Estados Unidos y sus aliados dicen que es una amenaza
Acusan a China de piratería informática mundial
Estados Unidos y China ya han estado en desacuerdo sobre el comercio, el fortalecimiento militar de China, las disputas sobre el Mar de China Meridional, entre otros
Estados Unidos y sus aliados acusaron a China el lunes de una campaña global de ciberespionaje, reuniendo una coalición inusualmente amplia de países para llamar públicamente a Beijing por piratería.
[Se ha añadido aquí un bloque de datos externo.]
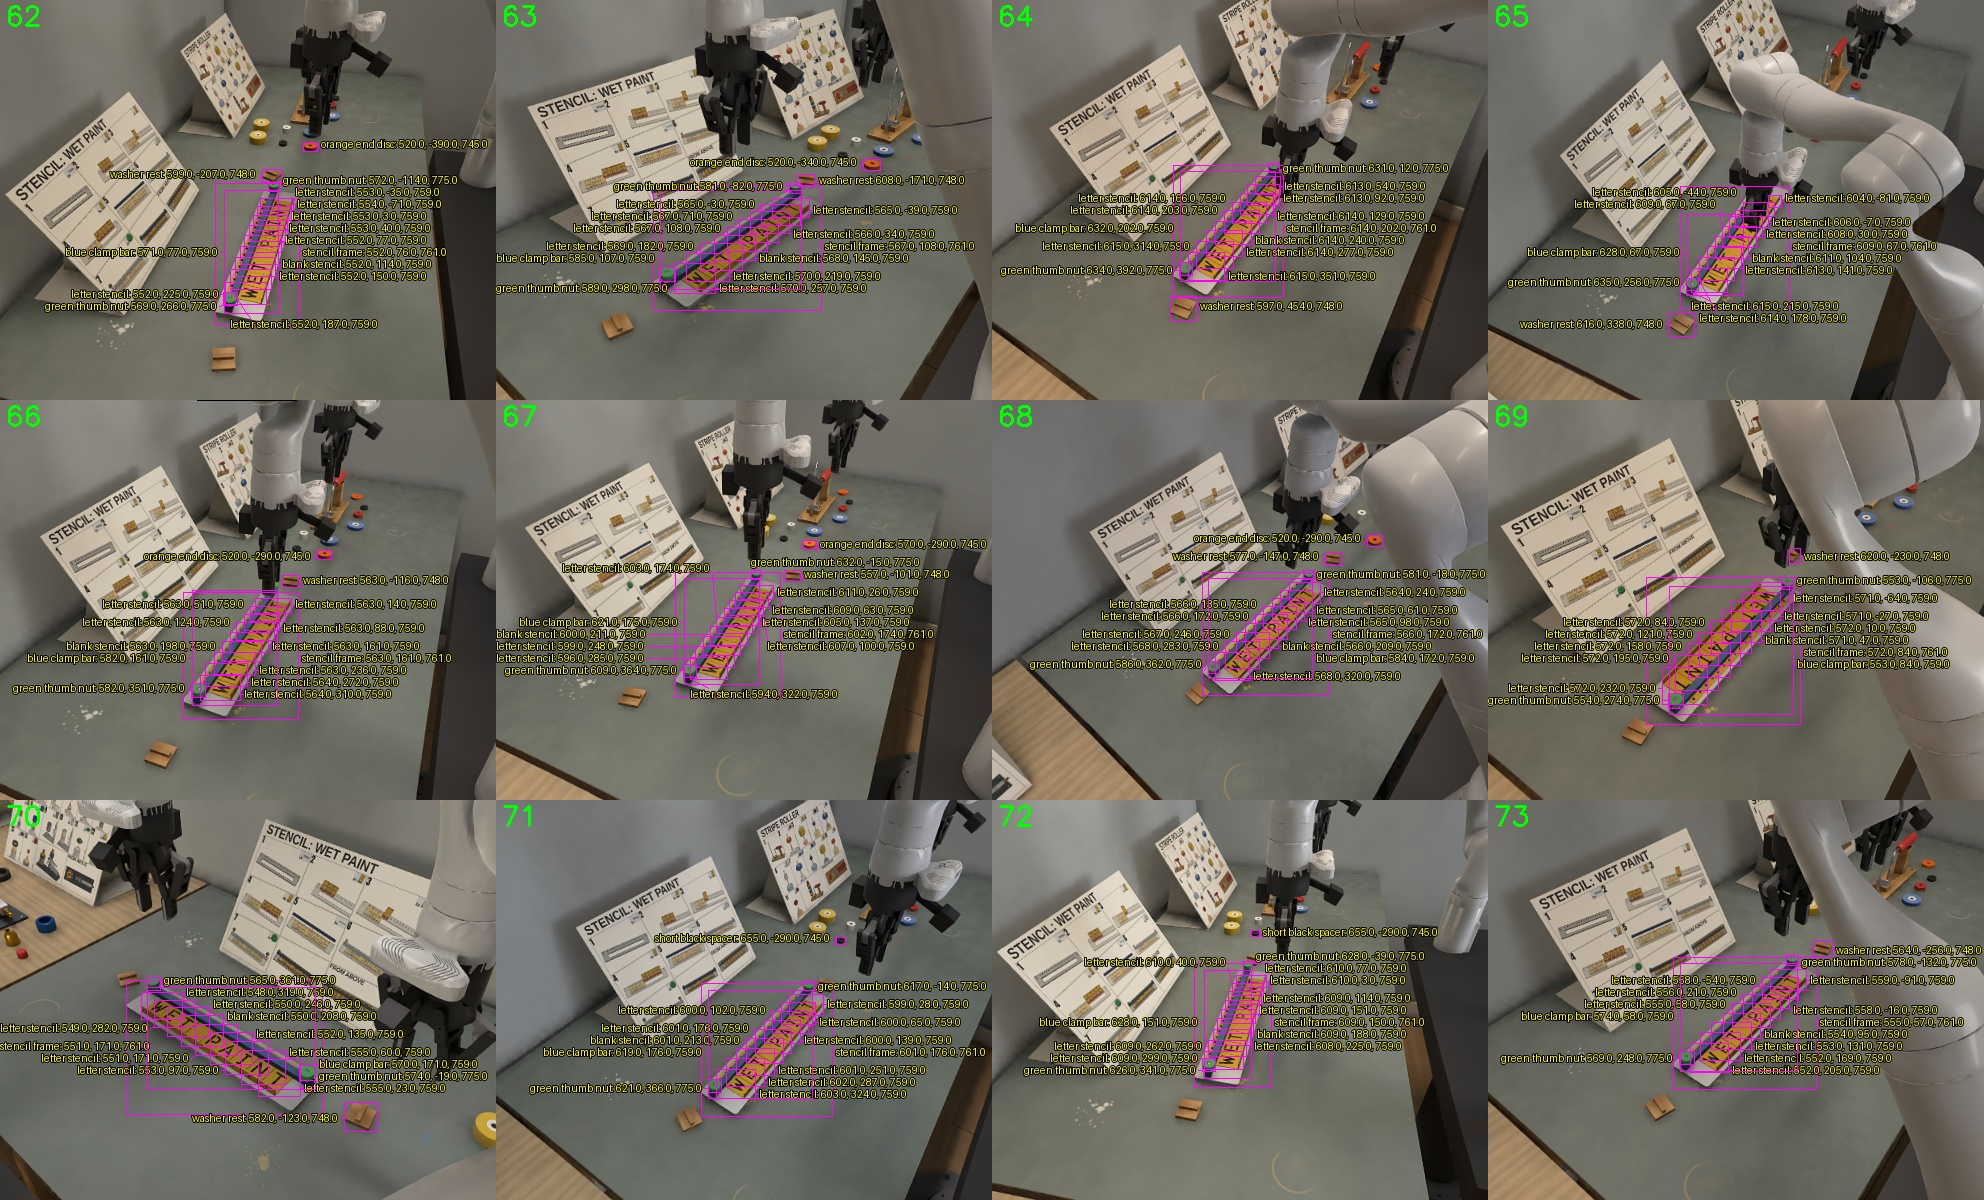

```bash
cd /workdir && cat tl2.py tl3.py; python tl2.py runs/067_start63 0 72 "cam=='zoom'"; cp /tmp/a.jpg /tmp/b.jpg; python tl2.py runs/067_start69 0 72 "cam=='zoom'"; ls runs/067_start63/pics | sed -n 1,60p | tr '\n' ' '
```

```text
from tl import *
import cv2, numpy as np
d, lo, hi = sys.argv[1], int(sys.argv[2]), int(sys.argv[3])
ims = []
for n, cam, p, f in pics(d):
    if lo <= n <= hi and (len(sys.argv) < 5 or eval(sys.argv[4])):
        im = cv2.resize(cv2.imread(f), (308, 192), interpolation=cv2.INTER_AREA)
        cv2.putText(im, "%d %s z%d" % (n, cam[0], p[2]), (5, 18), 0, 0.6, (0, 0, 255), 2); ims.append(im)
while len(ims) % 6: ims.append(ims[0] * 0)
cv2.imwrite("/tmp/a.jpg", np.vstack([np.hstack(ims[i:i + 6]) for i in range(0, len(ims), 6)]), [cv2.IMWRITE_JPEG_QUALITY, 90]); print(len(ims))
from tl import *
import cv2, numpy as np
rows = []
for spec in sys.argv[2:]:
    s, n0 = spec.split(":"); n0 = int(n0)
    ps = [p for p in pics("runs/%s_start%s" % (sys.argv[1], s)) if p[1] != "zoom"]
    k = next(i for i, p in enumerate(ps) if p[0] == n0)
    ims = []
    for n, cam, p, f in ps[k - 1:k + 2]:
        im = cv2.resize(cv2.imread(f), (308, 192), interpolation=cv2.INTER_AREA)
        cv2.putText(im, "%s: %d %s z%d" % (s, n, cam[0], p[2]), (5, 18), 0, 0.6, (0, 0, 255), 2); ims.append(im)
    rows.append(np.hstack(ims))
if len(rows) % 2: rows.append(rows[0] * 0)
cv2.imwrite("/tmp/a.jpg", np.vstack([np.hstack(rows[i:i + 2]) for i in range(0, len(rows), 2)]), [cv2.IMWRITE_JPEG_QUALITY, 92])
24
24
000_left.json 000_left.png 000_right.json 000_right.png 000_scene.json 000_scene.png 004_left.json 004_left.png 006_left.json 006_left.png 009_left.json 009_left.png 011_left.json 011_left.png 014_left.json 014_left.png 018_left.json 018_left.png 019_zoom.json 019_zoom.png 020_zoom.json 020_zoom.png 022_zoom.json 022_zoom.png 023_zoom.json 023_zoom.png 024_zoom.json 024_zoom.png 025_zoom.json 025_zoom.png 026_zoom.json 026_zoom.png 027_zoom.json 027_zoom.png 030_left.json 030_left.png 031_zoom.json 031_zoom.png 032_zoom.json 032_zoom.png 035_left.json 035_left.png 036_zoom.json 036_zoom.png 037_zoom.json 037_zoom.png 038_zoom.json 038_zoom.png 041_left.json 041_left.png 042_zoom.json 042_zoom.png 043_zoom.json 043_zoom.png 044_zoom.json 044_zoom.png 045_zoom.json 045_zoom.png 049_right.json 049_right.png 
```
A Estados Unidos se unieron la OTAN, la Unión Europea, Australia, Gran Bretaña, Canadá, Japón y Nueva Zelanda para condenar el espionaje, que según el secretario de Estado de Estados Unidos, Antony Blinken, representa "una gran amenaza para nuestra seguridad económica y nacional".
Al mismo tiempo, el Departamento de Justicia de Estados Unidos acusó a cuatro ciudadanos chinos, tres funcionarios de seguridad y un pirata informático contratado, de atacar a decenas de empresas, universidades y agencias gubernamentales en los Estados Unidos y en el extranjero.
Un portavoz de la embajada china en Washington, Liu Pengyu, calificó las acusaciones contra China de "irresponsables".
"El gobierno chino y el personal relevante nunca se involucran en ataques cibernéticos o robos cibernéticos", dijo Liu.
En un evento sobre el plan de infraestructura de la administración, el presidente de los Estados Unidos, Joe Biden, dijo a los periodistas: "Tengo entendido que el gobierno chino, no muy diferente al gobierno ruso, no está haciendo esto por sí mismo, sino que está protegiendo a quienes lo están haciendo que sean capaces de hacerlo".
A la portavoz de la Casa Blanca, Jen Psaki, se le preguntó más tarde en su sesión informativa diaria por qué Biden no culpó directamente al gobierno chino en su respuesta a la pregunta de un periodista.
"Esa no era la intención que estaba tratando de proyectar. Se toma la actividad cibernética maliciosa increíblemente en serio", dijo Psaki.
Psaki también dijo que la Casa Blanca no diferencia entre Rusia y China cuando se trata de ataques cibernéticos.
"No nos estamos reprimiendo, no estamos permitiendo que ninguna circunstancia o consideración económica nos impida tomar acciones... también nos reservamos la opción de tomar acciones adicionales", dijo.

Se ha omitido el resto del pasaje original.